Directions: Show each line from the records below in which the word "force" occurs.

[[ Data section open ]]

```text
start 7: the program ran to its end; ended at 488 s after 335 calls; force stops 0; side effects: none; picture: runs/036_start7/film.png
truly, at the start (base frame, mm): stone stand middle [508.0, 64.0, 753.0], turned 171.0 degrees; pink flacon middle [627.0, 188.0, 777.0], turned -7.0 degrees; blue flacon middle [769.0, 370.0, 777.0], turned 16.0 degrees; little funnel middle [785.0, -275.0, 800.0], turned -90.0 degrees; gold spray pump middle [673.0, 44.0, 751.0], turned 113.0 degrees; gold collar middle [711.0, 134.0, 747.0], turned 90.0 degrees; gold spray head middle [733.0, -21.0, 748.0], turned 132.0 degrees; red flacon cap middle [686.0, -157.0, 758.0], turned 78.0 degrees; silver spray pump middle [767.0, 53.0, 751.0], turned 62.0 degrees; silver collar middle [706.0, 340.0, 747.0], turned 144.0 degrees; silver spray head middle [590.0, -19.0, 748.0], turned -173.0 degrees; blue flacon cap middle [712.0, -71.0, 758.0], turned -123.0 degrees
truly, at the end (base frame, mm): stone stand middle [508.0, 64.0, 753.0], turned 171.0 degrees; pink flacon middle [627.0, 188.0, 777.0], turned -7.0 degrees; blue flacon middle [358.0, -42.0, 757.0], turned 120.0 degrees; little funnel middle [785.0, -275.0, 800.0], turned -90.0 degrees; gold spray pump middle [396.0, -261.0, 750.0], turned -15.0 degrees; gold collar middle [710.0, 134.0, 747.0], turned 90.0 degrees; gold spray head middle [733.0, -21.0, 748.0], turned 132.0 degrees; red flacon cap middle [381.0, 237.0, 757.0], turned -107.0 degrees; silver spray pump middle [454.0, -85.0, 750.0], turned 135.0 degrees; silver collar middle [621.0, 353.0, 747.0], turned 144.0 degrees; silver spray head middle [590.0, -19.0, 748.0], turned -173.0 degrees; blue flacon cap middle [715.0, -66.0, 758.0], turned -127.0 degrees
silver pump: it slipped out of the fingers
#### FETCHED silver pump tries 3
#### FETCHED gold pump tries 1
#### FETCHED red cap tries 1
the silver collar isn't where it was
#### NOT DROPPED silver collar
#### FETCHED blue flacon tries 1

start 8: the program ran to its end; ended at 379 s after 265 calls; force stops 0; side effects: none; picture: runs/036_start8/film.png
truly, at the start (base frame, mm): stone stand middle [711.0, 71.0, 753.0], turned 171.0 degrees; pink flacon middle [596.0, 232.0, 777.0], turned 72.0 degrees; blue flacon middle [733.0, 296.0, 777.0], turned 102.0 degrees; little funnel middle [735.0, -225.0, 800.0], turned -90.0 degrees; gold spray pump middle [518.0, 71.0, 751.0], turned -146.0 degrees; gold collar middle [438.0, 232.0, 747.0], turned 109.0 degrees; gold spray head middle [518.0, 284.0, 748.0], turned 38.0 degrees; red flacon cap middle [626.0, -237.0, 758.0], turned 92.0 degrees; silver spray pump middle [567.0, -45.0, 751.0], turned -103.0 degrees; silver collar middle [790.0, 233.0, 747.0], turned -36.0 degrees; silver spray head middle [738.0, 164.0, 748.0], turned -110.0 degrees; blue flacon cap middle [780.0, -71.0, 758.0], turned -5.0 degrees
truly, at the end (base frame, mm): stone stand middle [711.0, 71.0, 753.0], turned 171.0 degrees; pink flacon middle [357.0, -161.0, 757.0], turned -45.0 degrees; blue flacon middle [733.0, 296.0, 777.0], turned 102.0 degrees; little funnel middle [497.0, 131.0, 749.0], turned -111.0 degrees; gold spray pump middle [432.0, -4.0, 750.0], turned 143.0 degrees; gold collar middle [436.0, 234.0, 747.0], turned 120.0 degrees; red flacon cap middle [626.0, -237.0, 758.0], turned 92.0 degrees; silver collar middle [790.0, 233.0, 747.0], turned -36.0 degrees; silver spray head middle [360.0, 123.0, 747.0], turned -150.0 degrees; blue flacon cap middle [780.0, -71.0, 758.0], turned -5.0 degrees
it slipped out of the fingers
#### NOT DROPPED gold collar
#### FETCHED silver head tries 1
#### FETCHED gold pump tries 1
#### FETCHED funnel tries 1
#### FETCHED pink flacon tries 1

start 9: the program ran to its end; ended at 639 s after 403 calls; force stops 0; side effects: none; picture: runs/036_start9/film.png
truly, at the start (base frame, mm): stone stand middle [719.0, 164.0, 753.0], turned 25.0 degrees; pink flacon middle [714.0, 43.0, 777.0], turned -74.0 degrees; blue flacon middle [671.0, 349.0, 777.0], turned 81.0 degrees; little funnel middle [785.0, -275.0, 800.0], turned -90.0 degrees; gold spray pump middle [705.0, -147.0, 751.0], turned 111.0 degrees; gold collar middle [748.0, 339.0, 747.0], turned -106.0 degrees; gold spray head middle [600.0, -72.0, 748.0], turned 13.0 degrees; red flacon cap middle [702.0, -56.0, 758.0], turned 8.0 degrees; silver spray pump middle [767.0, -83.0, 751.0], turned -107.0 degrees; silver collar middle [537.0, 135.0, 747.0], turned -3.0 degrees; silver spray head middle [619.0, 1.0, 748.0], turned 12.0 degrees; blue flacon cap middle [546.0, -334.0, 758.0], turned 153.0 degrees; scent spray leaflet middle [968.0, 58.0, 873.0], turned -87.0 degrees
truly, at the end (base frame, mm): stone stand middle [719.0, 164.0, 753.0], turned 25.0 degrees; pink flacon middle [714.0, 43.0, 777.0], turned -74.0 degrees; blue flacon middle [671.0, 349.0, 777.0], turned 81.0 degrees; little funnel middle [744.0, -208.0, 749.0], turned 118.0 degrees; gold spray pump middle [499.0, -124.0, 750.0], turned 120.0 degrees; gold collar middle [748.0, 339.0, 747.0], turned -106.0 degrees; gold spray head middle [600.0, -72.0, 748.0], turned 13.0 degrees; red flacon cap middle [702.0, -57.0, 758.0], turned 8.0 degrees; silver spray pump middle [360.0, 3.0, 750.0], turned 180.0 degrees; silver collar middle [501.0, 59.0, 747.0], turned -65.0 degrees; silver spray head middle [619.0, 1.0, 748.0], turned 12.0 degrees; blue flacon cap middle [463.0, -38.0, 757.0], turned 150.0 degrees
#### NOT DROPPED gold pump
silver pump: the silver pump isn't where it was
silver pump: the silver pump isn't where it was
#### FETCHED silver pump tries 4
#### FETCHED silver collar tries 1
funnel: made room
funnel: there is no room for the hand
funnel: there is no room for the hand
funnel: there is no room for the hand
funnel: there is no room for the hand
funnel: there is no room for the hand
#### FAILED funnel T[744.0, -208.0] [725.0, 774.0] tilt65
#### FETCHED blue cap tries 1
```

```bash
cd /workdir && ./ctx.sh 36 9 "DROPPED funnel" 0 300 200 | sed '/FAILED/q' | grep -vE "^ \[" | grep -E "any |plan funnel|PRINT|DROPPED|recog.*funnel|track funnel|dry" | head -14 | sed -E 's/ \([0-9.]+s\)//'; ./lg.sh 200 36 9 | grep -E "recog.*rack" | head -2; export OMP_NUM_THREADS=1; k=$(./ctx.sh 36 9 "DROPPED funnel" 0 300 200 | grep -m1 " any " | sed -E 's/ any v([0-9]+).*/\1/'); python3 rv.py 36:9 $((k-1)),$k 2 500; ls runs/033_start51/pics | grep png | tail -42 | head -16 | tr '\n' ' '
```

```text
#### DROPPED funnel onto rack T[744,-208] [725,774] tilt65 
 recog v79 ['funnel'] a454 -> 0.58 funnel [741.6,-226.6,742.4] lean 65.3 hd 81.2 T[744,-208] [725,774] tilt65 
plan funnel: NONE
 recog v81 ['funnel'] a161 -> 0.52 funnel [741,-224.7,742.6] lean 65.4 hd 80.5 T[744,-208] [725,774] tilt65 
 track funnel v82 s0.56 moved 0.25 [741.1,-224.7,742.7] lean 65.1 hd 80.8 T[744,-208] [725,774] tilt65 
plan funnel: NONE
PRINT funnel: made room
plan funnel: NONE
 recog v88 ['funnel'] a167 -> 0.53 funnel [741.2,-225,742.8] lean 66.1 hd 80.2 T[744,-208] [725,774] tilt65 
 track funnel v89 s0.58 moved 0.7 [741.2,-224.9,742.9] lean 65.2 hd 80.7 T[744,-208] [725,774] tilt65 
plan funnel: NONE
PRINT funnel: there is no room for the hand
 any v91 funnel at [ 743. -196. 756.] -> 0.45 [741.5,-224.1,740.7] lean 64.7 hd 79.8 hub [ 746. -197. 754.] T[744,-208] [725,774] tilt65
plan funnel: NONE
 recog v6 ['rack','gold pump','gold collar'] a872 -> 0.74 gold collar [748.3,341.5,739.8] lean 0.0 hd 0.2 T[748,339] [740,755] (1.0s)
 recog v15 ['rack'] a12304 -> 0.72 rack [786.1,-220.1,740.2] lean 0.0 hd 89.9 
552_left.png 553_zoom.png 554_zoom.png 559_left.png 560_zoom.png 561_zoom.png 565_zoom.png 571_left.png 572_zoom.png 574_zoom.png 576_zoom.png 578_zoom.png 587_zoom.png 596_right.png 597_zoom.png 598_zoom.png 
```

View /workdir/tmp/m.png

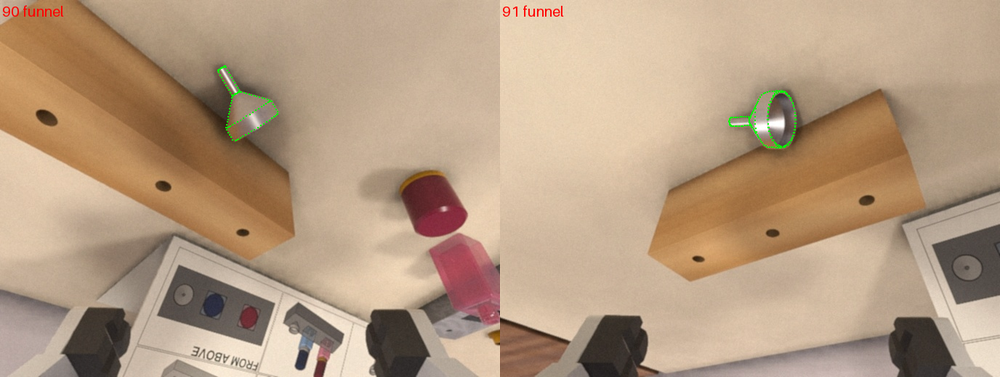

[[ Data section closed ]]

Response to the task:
start 7: the program ran to its end; ended at 488 s after 335 calls; force stops 0; side effects: none; picture: runs/036_start7/film.png
start 8: the program ran to its end; ended at 379 s after 265 calls; force stops 0; side effects: none; picture: runs/036_start8/film.png
start 9: the program ran to its end; ended at 639 s after 403 calls; force stops 0; side effects: none; picture: runs/036_start9/film.png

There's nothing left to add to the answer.